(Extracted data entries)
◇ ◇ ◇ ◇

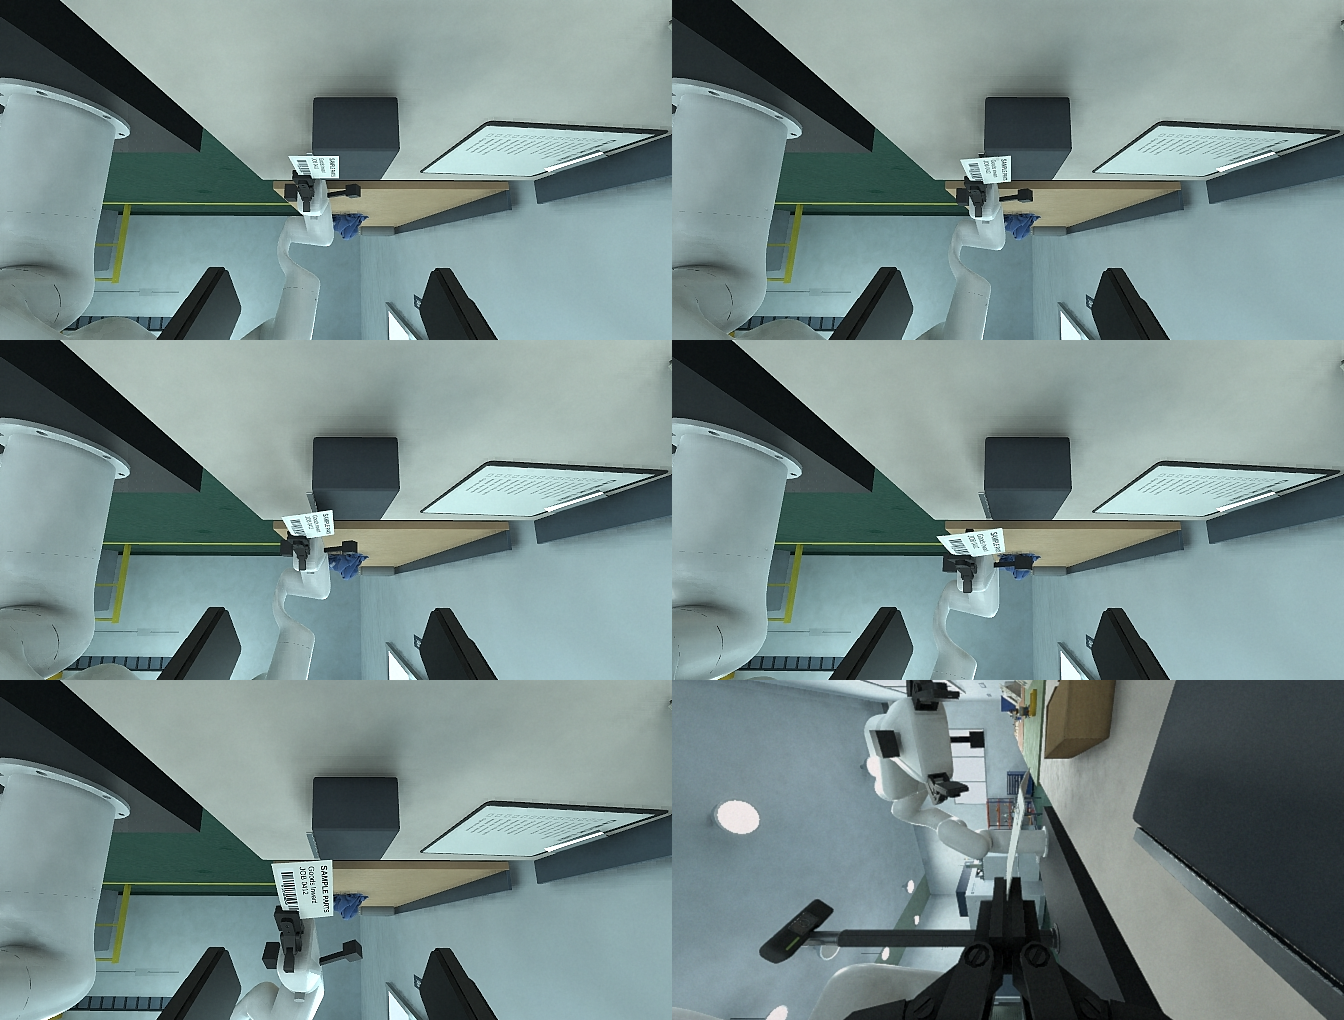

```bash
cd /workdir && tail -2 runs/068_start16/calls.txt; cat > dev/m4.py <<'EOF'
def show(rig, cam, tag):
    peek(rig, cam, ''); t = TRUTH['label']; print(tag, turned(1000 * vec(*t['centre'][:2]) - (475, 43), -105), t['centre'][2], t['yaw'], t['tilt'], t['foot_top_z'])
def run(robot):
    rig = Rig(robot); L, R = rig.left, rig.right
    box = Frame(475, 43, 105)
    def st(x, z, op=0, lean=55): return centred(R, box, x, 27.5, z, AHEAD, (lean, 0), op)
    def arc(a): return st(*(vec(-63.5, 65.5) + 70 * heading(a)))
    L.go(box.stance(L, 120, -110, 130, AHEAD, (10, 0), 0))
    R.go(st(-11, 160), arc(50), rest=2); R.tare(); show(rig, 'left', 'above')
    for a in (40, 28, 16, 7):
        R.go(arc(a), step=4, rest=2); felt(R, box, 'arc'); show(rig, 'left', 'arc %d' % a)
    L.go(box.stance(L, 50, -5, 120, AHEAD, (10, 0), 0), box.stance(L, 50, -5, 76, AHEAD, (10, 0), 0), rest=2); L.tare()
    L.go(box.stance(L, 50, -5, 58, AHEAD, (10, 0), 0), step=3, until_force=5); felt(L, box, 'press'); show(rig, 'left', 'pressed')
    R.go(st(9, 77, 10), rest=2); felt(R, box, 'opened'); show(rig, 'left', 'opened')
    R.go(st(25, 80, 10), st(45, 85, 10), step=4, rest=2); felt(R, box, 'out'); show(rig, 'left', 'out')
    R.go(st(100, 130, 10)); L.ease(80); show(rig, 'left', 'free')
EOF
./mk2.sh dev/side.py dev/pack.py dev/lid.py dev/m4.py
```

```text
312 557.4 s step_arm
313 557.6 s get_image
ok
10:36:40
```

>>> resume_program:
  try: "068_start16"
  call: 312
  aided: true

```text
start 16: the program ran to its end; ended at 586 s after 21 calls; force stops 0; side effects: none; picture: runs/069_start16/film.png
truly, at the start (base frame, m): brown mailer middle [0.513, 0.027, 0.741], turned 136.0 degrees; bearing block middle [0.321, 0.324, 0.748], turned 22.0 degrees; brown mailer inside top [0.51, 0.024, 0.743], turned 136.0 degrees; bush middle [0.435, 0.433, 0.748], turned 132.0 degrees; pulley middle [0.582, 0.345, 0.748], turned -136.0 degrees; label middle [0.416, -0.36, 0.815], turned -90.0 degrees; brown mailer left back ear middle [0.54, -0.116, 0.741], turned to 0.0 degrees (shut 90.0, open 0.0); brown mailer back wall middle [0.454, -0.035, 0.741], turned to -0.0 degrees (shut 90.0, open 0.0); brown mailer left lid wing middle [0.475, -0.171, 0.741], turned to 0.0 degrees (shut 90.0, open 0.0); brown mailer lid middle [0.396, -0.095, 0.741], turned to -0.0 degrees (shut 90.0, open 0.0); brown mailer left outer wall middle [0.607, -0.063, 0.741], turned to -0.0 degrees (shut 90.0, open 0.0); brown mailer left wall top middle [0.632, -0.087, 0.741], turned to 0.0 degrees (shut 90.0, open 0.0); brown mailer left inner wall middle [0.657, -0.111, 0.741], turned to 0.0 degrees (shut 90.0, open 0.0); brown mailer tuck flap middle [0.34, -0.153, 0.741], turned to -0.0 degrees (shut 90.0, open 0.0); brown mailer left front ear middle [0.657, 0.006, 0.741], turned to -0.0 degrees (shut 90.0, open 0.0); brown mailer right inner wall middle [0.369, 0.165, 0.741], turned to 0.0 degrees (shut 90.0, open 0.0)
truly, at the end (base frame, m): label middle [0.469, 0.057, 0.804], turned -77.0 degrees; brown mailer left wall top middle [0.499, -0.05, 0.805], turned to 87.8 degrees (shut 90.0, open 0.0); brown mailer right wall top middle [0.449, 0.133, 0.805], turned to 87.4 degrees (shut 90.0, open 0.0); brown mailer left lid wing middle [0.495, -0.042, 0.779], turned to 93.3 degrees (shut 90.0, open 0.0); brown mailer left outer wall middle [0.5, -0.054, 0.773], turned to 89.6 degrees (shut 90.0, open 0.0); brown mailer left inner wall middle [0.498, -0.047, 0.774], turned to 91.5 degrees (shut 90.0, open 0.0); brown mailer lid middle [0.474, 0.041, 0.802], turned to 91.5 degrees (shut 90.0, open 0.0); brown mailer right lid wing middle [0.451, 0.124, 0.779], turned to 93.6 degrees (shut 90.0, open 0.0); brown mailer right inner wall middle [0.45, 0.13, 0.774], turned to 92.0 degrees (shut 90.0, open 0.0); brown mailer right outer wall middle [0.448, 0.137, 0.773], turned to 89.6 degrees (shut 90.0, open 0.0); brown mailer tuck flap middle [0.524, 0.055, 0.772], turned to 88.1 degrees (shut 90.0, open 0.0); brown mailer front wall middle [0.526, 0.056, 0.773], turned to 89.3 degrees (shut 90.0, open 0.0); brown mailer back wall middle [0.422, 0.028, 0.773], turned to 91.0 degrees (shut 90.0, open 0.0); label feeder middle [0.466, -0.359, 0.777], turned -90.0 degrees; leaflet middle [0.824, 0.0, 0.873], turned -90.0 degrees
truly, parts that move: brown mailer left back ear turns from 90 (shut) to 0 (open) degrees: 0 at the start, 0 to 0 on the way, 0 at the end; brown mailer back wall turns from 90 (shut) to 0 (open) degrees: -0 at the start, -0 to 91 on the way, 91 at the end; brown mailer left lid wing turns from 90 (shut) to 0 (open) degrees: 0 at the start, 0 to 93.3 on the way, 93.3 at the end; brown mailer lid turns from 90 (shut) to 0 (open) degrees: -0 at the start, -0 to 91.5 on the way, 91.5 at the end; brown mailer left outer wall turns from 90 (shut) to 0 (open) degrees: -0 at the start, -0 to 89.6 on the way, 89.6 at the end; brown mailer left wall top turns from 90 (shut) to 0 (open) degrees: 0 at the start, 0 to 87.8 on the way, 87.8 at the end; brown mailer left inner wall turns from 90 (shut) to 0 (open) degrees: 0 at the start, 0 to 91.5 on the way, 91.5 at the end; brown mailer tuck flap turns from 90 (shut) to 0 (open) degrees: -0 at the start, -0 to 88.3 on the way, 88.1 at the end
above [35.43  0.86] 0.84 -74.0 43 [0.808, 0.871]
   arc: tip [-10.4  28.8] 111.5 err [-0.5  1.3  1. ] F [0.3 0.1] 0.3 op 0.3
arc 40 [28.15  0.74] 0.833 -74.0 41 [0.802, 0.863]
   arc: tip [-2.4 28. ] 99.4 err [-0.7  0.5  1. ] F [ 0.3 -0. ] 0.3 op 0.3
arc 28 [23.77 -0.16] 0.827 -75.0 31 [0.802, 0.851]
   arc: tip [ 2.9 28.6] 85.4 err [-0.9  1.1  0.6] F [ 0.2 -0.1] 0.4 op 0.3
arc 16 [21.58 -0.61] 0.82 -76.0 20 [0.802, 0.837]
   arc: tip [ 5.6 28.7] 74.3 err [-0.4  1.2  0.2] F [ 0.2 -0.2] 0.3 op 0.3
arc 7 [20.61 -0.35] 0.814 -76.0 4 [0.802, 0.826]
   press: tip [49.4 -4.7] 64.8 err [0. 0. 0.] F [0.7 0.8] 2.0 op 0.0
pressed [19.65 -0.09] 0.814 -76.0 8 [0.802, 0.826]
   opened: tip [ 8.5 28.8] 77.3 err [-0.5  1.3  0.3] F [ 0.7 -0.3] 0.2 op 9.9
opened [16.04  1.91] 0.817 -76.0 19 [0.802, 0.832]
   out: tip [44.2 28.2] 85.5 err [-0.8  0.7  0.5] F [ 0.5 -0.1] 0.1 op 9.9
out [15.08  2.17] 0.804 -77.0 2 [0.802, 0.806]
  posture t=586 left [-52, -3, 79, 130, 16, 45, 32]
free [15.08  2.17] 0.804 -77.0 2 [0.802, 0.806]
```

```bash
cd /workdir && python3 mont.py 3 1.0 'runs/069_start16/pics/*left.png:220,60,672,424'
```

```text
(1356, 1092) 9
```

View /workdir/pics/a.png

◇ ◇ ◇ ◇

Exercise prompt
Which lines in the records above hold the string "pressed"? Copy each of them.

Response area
    L.go(box.stance(L, 50, -5, 58, AHEAD, (10, 0), 0), step=3, until_force=5); felt(L, box, 'press'); show(rig, 'left', 'pressed')
pressed [19.65 -0.09] 0.814 -76.0 8 [0.802, 0.826]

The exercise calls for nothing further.